The introduction of an automated LLM-based evaluation aspires to alleviate bottlenecks related to human labor in evaluation task creation.

Experiments and Findings

Experiments reveal that agents fine-tuned on existing datasets perform well on static evaluations but are challenged in dynamic, real-world scenarios (Tables 1 and 2). Primary issues included dependency on action history and the agent's incapacity for self-correction following errors.

Business-level LLMs could partially address these challenges, though they struggled with the full action spectrum. Enhancements through planning capabilities, as seen in AppAgent, yielded superior performance.

Common Error Cases

Several recurrent errors include:

• Incorrect action coordination, resulting in misclicks.
• Performing invalid actions when appropriate cues are absent.
• Actions triggered without selecting the intended elements.
• Inability to terminate actions upon task completion.
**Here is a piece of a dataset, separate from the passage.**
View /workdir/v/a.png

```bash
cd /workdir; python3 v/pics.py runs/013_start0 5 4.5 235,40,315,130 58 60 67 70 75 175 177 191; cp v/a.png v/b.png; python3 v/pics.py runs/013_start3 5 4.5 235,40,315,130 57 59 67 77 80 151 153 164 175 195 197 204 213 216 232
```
  Figure 3: Step 1 and Step 2 are correct, however, the agent starts typing before the search bar is clicked or selected, so the process sticks at this situation and the agent keeps typing and waiting.

  

  Figure 4: Step 1 and Step 2 are correct, however, the agent predicts a wrong click coordinate and accidentally goes to the shopping cart. It should go back but cannot, indicating a lack of capability, and gets stuck in the shopping cart.

Limitations

The primary constraints include version-specific task evaluations and inadequacies in assessing sub-goal performances. Future efforts should refine LLM evaluations to obviate these limitations and enhance the reflective accuracy of agent capabilities in real-world scenarios.

Conclusion

A3 offers a comprehensive and extensible evaluation platform for GUI agents. By extending the task and evaluation spectrum beyond static assessments, A3 paves the way for adaptable, effective agent designs incorporating current AI advancements. Future improvements may focus on diversifying task scenarios and enhancing evaluation precision through further LLM development.